Carers UK shines a light on the financial struggles of UK caregivers
Carers UK recently carried out an online survey from June to August 2023, collecting responses from 11,667 carers and former carers.
Challenges in the wallet for caregivers
A significant number of UK carers are wrestling with some hefty financial issues because of their caregiving roles, which are seriously affecting their income. Surprisingly, around 2.6 million people have had to step away from their employment to provide care.
The Carer’s Allowance, which offers a mere £76.75 weekly for 35 hours of care, has tight earning rules. Carers are dealing with extra expenses and increased financial pressure due to the ongoing surge in cost of living. This three-fold challenge involving caregiving costs, income reduction, and meagre benefits is putting carers in tough financial spots. According to the Family resources survey by the department of work and pensions, one in five Carer’s Allowance households is dealing with food insecurity. Moreover, the poverty rate among Carer’s Allowance recipients has doubled from 16% in 2010/11 to 34% in 2020/21, pushing carers to make difficult choices such as falling into debt or trimming down their self-care.
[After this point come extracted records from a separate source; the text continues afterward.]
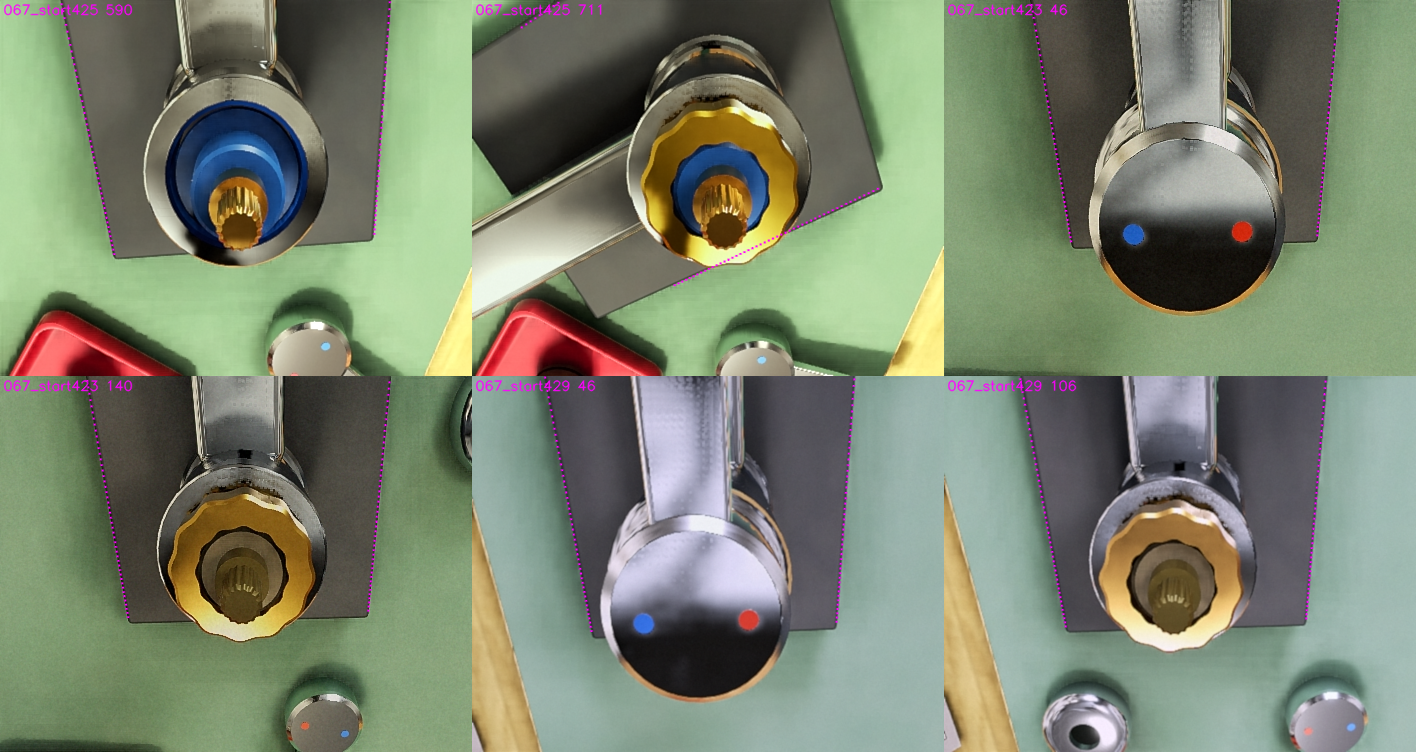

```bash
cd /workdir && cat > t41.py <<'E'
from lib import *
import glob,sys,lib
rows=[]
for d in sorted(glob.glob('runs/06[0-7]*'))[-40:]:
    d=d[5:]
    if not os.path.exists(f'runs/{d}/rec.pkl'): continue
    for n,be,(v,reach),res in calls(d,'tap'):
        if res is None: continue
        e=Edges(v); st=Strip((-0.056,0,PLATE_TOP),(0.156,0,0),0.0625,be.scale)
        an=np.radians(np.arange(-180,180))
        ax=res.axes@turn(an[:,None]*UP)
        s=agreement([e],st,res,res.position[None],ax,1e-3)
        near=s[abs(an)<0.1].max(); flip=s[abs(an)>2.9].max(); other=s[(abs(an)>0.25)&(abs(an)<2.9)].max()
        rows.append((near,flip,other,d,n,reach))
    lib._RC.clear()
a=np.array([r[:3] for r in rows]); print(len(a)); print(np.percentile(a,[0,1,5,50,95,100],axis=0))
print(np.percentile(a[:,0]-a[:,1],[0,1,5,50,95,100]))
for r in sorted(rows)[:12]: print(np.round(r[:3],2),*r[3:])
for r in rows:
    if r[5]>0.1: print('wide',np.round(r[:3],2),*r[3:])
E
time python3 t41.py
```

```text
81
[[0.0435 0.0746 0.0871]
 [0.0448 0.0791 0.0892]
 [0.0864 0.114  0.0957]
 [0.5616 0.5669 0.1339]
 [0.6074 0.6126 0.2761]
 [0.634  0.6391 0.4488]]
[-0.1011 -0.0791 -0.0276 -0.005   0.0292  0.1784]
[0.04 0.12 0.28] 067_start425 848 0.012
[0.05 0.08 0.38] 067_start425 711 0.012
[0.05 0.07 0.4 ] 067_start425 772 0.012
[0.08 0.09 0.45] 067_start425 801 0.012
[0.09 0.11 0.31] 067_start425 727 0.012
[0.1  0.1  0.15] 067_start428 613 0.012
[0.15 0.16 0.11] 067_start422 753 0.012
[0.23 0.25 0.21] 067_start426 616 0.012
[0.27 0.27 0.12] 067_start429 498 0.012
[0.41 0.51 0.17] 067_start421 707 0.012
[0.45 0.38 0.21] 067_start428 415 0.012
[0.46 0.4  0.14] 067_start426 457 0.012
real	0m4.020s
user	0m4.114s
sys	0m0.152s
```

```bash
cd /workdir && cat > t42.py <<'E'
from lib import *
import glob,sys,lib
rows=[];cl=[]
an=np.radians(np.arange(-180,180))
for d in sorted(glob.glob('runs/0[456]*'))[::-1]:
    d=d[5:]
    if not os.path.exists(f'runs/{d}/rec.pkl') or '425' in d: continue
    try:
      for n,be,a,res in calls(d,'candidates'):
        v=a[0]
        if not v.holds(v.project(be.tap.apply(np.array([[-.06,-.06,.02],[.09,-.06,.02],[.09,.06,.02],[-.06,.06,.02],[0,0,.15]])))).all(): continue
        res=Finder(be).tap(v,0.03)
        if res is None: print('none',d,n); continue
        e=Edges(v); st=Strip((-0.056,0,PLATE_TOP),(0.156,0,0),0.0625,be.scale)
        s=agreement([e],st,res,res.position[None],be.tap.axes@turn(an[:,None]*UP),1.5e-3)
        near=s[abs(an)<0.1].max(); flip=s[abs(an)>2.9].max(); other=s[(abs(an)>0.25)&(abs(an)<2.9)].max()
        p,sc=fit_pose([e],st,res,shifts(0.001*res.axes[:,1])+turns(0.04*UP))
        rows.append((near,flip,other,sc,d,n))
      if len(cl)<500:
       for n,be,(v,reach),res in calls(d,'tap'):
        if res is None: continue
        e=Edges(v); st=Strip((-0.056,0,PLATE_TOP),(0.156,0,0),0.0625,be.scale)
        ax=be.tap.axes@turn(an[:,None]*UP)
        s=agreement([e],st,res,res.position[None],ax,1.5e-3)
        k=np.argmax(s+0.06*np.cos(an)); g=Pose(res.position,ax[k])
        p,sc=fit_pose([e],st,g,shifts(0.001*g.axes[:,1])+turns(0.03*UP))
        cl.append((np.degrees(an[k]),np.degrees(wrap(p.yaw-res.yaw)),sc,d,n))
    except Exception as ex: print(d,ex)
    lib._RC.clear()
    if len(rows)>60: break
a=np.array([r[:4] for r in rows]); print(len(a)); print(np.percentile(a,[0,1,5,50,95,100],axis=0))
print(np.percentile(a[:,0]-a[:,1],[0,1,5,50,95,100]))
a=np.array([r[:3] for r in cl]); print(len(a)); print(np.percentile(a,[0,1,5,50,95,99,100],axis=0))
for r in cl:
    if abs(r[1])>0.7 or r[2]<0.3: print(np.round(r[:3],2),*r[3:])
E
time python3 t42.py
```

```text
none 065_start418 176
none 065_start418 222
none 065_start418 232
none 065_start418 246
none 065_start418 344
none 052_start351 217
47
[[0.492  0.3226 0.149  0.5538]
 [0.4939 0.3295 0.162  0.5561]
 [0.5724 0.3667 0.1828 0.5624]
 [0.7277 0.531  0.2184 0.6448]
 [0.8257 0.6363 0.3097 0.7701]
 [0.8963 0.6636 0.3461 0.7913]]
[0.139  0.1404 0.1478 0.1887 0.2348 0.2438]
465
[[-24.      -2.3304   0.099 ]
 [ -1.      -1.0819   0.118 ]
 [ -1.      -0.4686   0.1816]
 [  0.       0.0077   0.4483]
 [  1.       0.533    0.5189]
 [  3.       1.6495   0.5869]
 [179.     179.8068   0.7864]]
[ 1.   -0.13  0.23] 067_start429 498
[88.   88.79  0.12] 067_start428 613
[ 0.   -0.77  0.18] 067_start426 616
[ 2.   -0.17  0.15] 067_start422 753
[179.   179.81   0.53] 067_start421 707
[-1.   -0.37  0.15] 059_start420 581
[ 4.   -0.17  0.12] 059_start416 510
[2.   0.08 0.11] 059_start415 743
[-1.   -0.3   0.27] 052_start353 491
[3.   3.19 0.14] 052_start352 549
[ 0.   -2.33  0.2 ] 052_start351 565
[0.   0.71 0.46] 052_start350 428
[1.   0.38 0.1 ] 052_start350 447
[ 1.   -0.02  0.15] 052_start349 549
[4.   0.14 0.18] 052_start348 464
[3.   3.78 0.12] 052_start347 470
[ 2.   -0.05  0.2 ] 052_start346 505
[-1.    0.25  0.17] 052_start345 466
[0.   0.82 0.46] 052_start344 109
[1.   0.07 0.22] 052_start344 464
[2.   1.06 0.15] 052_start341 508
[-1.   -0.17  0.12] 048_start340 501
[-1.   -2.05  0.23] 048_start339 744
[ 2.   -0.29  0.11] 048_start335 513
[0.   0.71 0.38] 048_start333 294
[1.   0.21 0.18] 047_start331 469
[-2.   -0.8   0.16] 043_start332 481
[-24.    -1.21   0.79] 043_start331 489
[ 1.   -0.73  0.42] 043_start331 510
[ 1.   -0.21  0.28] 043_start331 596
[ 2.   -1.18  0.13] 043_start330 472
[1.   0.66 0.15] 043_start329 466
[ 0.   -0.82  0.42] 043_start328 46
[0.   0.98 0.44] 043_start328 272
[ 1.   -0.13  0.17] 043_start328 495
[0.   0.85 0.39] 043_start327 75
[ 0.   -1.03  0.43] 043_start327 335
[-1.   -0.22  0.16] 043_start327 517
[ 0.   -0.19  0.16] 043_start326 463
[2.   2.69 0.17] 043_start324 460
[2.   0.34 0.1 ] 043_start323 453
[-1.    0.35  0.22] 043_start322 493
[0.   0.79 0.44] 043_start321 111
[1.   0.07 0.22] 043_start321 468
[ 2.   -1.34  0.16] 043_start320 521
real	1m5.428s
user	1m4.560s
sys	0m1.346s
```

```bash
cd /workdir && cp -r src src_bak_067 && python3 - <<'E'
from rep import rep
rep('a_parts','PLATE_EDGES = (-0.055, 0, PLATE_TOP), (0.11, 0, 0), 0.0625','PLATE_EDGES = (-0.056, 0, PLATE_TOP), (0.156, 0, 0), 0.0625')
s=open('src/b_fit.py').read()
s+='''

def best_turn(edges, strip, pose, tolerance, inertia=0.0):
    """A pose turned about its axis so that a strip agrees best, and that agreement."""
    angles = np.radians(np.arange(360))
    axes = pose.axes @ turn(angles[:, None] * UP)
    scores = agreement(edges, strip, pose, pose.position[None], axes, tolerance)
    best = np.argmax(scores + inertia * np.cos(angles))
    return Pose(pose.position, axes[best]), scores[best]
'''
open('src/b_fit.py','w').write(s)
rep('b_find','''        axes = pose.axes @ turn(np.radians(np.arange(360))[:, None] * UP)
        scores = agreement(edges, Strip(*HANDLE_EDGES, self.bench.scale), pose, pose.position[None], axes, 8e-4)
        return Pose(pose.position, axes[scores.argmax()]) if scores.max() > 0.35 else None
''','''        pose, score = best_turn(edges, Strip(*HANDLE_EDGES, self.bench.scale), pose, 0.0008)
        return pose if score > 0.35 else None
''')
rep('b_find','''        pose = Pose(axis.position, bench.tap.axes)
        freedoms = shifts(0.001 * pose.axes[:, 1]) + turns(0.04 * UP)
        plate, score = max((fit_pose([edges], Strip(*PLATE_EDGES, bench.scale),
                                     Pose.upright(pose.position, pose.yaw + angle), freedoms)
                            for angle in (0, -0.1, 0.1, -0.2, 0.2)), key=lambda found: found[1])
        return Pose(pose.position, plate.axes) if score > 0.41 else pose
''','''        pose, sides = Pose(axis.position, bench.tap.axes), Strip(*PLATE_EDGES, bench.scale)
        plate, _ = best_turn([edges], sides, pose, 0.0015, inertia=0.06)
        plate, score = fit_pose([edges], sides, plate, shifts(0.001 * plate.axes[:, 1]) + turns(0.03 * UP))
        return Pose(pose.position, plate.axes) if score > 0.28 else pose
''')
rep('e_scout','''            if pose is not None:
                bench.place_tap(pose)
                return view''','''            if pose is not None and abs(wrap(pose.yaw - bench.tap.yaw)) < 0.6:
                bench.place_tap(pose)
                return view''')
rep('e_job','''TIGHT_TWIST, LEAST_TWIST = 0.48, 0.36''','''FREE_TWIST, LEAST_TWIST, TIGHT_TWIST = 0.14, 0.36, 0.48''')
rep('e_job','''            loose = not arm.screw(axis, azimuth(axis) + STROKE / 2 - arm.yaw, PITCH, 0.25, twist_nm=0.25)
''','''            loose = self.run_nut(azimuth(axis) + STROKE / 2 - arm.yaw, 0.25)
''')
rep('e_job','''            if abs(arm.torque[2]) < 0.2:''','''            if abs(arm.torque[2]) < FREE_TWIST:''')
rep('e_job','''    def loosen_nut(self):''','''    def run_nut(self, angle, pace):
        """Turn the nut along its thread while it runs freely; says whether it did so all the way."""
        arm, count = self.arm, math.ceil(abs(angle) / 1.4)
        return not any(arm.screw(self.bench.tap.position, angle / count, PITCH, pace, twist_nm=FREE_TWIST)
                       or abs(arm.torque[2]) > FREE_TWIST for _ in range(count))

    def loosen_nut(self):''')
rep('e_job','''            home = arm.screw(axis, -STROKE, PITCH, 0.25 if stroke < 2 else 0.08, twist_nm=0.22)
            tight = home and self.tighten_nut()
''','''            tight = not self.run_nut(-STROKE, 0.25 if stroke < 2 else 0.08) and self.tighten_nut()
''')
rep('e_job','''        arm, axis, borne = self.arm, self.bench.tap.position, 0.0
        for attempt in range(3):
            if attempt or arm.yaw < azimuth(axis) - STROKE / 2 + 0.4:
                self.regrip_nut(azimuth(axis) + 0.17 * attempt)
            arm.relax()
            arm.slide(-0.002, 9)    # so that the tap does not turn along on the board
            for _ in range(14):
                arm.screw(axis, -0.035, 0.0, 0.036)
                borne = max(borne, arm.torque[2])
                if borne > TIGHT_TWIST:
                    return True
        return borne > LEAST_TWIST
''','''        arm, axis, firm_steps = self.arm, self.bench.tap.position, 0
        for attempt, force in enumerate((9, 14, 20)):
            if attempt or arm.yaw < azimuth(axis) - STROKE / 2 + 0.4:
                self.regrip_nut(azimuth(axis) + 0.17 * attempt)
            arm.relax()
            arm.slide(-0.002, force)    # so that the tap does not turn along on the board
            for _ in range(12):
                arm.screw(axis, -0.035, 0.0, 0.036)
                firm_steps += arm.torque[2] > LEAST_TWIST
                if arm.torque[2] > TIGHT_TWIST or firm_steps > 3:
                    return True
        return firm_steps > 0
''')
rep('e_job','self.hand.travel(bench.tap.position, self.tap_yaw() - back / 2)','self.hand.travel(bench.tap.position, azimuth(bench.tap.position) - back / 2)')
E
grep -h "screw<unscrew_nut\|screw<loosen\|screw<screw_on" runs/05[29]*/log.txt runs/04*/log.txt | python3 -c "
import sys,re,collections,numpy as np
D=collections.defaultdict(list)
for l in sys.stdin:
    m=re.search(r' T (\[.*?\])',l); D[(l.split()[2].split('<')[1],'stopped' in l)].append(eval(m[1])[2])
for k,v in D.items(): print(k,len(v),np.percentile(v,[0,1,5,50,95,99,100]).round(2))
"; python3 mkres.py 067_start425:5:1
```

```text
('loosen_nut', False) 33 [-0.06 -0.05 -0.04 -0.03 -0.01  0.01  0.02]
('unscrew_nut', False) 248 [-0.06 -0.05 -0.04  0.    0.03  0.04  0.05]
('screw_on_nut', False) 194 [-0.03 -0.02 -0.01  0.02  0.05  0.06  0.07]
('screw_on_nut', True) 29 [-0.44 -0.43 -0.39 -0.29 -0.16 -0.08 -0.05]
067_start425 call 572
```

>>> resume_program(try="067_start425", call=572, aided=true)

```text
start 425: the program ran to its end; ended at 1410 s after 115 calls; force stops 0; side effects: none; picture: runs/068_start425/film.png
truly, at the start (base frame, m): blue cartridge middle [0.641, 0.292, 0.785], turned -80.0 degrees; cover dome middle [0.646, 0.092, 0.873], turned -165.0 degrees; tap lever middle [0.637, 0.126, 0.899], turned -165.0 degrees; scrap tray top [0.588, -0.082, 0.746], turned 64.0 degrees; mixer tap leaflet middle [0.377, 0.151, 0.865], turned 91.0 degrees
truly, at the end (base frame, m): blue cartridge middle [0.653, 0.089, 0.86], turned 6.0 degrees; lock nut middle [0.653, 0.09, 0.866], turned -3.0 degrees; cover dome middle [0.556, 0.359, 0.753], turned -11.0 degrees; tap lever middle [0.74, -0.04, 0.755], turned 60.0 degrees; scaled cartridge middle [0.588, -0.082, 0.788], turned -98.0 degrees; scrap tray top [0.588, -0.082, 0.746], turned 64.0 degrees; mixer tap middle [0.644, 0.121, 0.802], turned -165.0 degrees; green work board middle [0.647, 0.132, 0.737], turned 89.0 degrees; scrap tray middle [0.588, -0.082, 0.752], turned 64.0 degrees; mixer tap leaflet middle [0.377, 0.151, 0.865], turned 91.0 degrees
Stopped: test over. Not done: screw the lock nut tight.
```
The carer’s allowance conundrum
In England, 39% of carers are benefiting from the Carer’s Allowance. Despite their incredible annual contribution of £162 billion to healthcare and social care systems, carers often feel unappreciated and overlooked. Carers providing over 50 hours of care per week are at a higher risk of facing financial issues. A significant number of carers are cutting back on activities that are good for their well-being including hobbies, leisure, and spending time with loved ones, all due to cost of living. Many carers are struggling to find the right balance between work and caregiving responsibilities, and the benefits system isn’t giving them the support they need.
What needs to happen next?
The survey’s results highlight the need for better support and resources to assist carers. Carers UK are urging government officials and policymakers to look into these issues and put things in place to prevent carers from falling into poverty. They suggest a range of recommendations, including:
- revising and enhancing the value and eligibility criteria for the Carer’s Allowance
- raising the income threshold
- introducing a lower rate of Carer’s Allowance
- modernising how Carer’s Allowance is managed
- extending the grace period for Carer’s Allowance payments after the person being cared for passes away
- introducing a social tariff for energy expenses
- introducing extra non-means-tested payments for older carers
The recommendations also emphasise the importance of helping carers stay employed, promoting the Carer’s Leave Act, and offering two weeks of paid Carer’s Leave. Employers are encouraged to become more carer-friendly and adopt initiatives such as Carer Confident or Carer Positive.
In conclusion, this report shines a light on the pressing financial challenges faced by carers in the UK and makes a compelling case for taking action to better support this essential group of individuals.